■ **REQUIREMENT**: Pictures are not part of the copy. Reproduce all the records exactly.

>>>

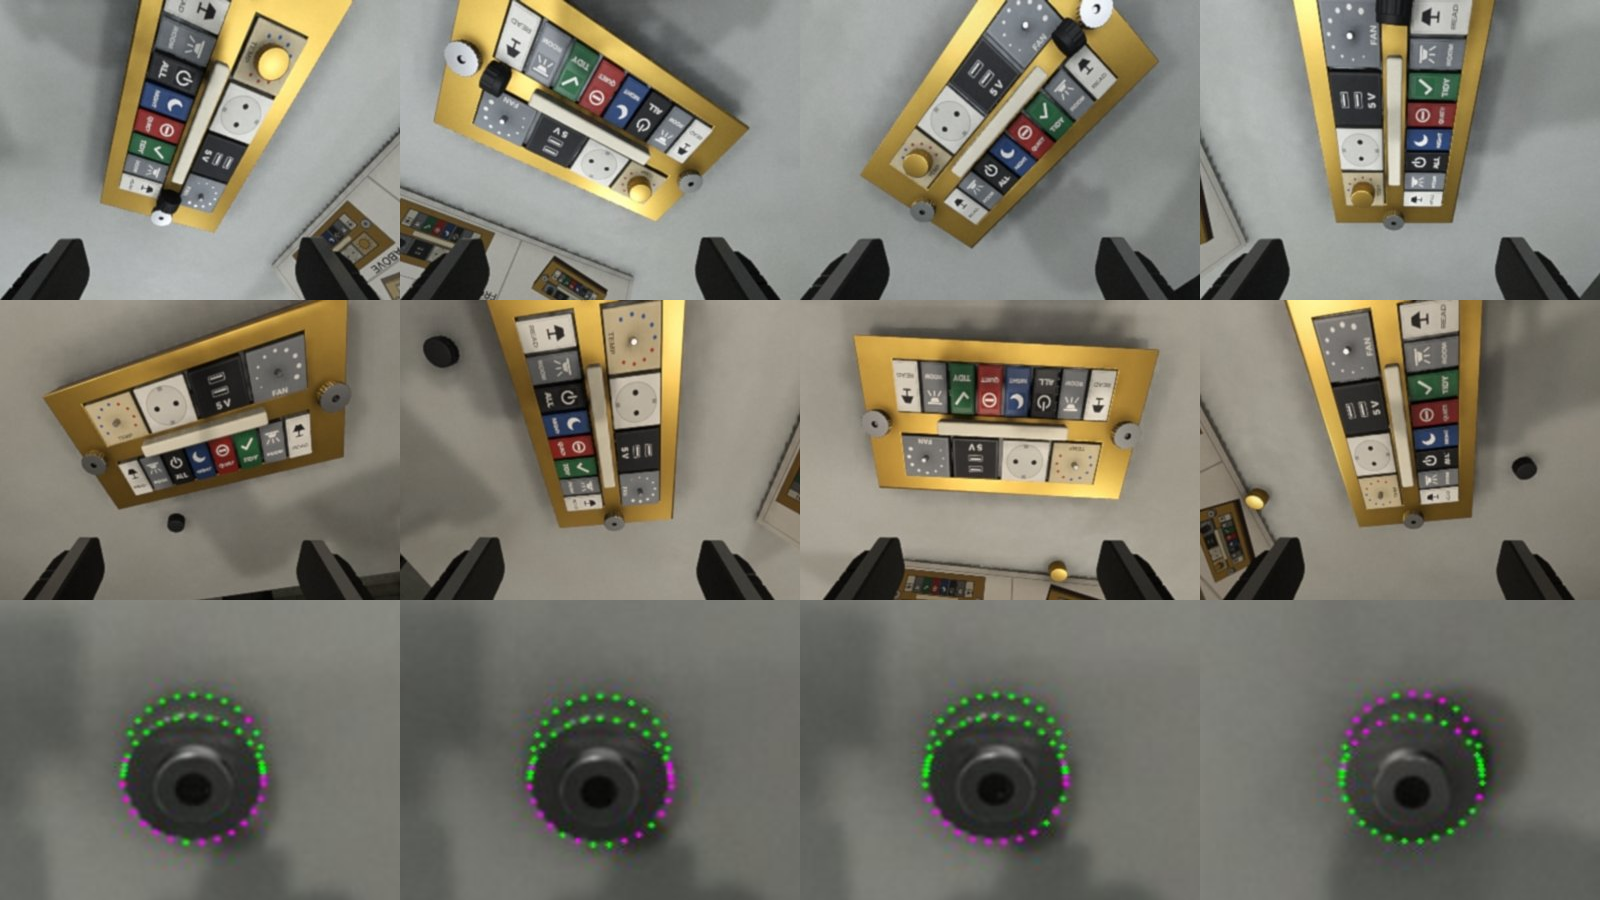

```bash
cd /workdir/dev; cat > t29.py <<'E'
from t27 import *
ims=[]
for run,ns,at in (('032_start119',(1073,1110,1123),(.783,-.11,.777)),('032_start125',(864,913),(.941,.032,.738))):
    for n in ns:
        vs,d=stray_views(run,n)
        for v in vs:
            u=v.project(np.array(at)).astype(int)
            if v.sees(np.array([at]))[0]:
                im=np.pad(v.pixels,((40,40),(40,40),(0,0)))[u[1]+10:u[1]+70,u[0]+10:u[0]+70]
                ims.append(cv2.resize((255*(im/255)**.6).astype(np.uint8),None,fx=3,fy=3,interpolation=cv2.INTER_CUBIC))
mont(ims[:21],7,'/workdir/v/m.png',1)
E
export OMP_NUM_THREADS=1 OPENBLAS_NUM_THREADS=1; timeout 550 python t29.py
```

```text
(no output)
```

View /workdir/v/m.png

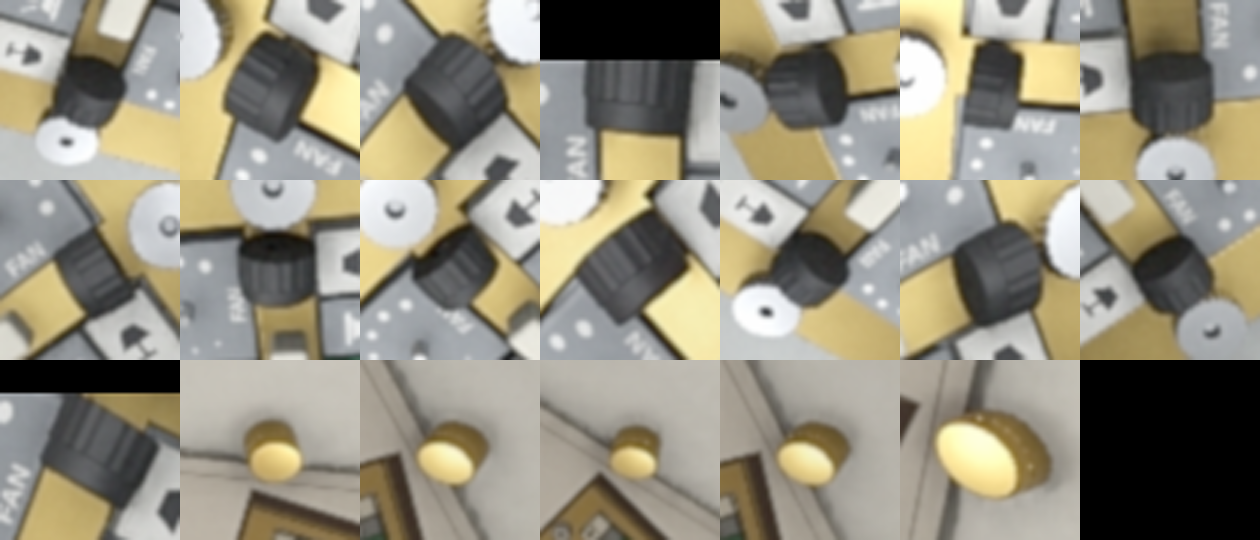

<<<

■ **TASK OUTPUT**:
```bash
cd /workdir/dev; cat > t29.py <<'E'
from t27 import *
ims=[]
for run,ns,at in (('032_start119',(1073,1110,1123),(.783,-.11,.777)),('032_start125',(864,913),(.941,.032,.738))):
    for n in ns:
        vs,d=stray_views(run,n)
        for v in vs:
            u=v.project(np.array(at)).astype(int)
            if v.sees(np.array([at]))[0]:
                im=np.pad(v.pixels,((40,40),(40,40),(0,0)))[u[1]+10:u[1]+70,u[0]+10:u[0]+70]
                ims.append(cv2.resize((255*(im/255)**.6).astype(np.uint8),None,fx=3,fy=3,interpolation=cv2.INTER_CUBIC))
mont(ims[:21],7,'/workdir/v/m.png',1)
E
export OMP_NUM_THREADS=1 OPENBLAS_NUM_THREADS=1; timeout 550 python t29.py
```

```text
(no output)
```

View /workdir/v/m.png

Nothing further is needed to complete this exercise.